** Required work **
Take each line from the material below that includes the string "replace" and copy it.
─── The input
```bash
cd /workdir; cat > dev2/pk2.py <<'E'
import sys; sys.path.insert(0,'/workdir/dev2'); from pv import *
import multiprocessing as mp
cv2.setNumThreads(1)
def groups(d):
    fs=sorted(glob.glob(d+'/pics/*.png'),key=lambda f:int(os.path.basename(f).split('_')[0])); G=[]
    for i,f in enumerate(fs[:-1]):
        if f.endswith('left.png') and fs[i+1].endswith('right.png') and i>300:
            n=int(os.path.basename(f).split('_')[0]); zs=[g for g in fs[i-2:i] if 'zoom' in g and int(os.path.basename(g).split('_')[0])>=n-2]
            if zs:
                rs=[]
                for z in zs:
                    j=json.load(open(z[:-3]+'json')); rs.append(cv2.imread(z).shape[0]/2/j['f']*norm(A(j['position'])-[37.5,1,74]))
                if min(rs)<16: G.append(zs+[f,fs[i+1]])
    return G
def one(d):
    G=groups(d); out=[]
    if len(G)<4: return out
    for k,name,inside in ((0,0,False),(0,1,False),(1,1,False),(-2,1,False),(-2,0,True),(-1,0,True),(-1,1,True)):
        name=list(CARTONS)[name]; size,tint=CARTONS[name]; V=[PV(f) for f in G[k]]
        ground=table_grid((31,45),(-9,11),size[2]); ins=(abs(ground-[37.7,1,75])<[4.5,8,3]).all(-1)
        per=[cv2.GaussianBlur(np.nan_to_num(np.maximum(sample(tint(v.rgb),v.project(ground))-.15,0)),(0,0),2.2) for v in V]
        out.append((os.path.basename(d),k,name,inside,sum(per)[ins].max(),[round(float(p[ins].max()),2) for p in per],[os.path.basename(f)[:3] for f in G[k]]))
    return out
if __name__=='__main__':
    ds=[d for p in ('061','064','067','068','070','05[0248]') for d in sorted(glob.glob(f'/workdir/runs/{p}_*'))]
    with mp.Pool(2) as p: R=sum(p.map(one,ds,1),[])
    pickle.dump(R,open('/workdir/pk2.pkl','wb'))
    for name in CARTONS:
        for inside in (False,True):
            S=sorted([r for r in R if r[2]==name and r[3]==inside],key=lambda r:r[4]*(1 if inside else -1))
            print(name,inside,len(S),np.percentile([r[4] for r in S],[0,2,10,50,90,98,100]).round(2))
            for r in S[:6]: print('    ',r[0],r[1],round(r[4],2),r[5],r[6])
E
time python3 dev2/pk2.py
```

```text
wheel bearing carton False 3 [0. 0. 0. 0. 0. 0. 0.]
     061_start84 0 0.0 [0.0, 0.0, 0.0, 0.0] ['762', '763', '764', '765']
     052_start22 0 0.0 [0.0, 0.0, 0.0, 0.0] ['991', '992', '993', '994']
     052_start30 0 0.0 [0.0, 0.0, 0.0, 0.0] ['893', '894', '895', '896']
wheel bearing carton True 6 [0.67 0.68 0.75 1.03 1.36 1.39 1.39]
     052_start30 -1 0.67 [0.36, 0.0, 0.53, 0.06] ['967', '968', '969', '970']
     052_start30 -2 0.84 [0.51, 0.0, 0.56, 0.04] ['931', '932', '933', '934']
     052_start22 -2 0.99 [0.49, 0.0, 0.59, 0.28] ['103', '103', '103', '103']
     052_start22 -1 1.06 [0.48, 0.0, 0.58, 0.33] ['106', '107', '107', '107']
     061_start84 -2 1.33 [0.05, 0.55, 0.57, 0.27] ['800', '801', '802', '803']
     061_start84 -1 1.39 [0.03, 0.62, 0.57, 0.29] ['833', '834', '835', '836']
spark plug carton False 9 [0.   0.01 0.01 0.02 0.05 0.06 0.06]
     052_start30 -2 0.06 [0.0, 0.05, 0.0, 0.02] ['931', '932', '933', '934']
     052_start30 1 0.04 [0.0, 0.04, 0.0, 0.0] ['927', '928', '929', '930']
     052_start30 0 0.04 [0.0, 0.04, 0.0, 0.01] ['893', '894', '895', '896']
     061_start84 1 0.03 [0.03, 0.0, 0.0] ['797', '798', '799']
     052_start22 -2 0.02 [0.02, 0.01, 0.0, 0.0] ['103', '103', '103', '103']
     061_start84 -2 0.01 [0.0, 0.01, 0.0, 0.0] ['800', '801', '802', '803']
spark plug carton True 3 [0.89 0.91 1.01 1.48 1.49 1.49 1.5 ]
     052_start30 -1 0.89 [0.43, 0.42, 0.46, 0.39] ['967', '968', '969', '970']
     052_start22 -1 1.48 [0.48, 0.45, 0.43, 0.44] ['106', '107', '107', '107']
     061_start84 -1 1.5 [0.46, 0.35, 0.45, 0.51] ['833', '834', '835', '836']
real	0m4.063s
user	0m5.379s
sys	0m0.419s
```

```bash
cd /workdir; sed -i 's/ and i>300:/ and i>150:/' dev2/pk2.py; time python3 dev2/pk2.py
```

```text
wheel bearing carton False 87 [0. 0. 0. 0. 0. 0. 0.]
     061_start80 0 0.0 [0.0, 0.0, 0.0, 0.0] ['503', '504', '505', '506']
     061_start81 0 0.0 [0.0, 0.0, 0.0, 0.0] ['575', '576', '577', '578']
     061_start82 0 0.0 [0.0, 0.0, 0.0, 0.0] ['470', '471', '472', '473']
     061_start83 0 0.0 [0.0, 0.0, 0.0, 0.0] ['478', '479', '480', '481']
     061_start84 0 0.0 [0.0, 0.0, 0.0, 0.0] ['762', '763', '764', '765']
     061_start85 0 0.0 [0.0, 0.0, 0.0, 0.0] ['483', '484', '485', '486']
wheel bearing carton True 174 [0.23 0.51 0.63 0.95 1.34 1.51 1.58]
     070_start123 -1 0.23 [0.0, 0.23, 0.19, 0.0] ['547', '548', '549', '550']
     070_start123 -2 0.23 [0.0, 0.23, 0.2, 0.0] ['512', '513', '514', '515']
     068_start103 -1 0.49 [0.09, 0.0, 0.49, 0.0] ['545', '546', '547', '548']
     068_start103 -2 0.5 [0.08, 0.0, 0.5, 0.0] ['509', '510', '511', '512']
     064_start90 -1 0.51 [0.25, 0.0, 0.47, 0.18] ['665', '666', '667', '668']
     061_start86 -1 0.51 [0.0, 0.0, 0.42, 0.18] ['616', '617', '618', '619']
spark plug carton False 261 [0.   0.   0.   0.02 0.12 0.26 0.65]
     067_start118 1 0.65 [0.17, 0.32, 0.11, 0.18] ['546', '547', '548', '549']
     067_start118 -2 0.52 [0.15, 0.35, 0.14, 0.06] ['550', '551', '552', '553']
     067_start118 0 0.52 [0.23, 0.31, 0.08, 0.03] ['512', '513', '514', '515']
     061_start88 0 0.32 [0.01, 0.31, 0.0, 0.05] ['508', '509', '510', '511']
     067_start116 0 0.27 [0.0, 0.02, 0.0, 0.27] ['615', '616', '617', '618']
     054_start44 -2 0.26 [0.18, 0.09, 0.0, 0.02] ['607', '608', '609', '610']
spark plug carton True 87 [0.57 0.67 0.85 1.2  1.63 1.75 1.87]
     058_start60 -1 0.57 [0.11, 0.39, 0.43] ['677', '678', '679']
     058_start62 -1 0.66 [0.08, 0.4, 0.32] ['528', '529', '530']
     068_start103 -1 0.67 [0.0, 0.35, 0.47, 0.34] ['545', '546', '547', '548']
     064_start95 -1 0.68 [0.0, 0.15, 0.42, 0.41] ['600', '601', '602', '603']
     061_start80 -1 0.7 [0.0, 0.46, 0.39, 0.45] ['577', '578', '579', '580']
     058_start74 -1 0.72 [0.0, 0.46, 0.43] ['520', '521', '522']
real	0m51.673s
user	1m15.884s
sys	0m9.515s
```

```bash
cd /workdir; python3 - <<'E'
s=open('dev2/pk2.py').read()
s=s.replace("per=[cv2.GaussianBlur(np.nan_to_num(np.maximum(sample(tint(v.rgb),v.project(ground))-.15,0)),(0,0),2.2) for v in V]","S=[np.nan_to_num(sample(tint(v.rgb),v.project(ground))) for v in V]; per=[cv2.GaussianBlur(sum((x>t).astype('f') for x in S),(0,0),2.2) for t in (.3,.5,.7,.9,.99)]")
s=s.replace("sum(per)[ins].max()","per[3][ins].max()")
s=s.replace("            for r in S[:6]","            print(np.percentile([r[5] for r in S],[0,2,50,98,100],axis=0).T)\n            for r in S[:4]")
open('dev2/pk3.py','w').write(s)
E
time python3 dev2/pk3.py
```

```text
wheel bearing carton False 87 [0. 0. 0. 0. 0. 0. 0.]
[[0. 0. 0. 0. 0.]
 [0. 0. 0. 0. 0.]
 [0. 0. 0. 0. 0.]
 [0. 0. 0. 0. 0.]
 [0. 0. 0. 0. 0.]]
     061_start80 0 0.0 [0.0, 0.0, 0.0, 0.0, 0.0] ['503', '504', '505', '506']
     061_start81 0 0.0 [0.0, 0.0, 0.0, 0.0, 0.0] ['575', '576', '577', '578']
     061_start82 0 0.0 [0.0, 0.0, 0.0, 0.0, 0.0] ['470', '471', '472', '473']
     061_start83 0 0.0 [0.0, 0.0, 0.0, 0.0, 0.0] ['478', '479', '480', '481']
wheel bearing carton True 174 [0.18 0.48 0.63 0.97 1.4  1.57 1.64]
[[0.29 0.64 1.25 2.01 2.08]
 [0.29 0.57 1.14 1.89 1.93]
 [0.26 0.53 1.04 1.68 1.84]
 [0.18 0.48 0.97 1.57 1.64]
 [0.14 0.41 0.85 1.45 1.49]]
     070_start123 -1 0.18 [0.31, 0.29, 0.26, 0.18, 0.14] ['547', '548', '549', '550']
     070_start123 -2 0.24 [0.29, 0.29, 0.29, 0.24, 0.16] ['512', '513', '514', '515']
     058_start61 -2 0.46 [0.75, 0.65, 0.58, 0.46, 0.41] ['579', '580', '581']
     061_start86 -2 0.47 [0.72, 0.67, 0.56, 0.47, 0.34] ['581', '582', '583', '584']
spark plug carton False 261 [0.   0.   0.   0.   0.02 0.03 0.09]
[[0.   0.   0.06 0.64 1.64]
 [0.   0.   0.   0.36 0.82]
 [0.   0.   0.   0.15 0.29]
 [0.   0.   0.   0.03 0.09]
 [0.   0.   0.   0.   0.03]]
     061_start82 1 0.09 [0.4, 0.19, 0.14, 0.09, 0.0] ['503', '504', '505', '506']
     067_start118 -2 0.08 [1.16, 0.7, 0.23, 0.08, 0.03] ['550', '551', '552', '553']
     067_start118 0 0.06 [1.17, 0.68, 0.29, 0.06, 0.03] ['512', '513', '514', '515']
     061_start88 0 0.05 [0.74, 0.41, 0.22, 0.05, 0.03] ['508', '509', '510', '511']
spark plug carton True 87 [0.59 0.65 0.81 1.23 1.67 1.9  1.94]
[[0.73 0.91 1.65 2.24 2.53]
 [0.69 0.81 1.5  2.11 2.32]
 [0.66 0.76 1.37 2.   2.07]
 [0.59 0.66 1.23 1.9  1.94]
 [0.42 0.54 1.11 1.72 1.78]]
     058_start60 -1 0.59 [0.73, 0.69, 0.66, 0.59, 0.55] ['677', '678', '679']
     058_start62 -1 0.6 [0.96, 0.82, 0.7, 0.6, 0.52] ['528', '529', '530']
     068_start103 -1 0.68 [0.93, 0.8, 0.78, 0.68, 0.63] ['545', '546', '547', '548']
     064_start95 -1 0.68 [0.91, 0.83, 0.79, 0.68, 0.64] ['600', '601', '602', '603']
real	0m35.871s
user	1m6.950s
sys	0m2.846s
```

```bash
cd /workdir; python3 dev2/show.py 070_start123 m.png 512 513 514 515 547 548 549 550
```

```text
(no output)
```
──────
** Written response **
s=s.replace("per=[cv2.GaussianBlur(np.nan_to_num(np.maximum(sample(tint(v.rgb),v.project(ground))-.15,0)),(0,0),2.2) for v in V]","S=[np.nan_to_num(sample(tint(v.rgb),v.project(ground))) for v in V]; per=[cv2.GaussianBlur(sum((x>t).astype('f') for x in S),(0,0),2.2) for t in (.3,.5,.7,.9,.99)]")
s=s.replace("sum(per)[ins].max()","per[3][ins].max()")
s=s.replace("            for r in S[:6]","            print(np.percentile([r[5] for r in S],[0,2,50,98,100],axis=0).T)\n            for r in S[:4]")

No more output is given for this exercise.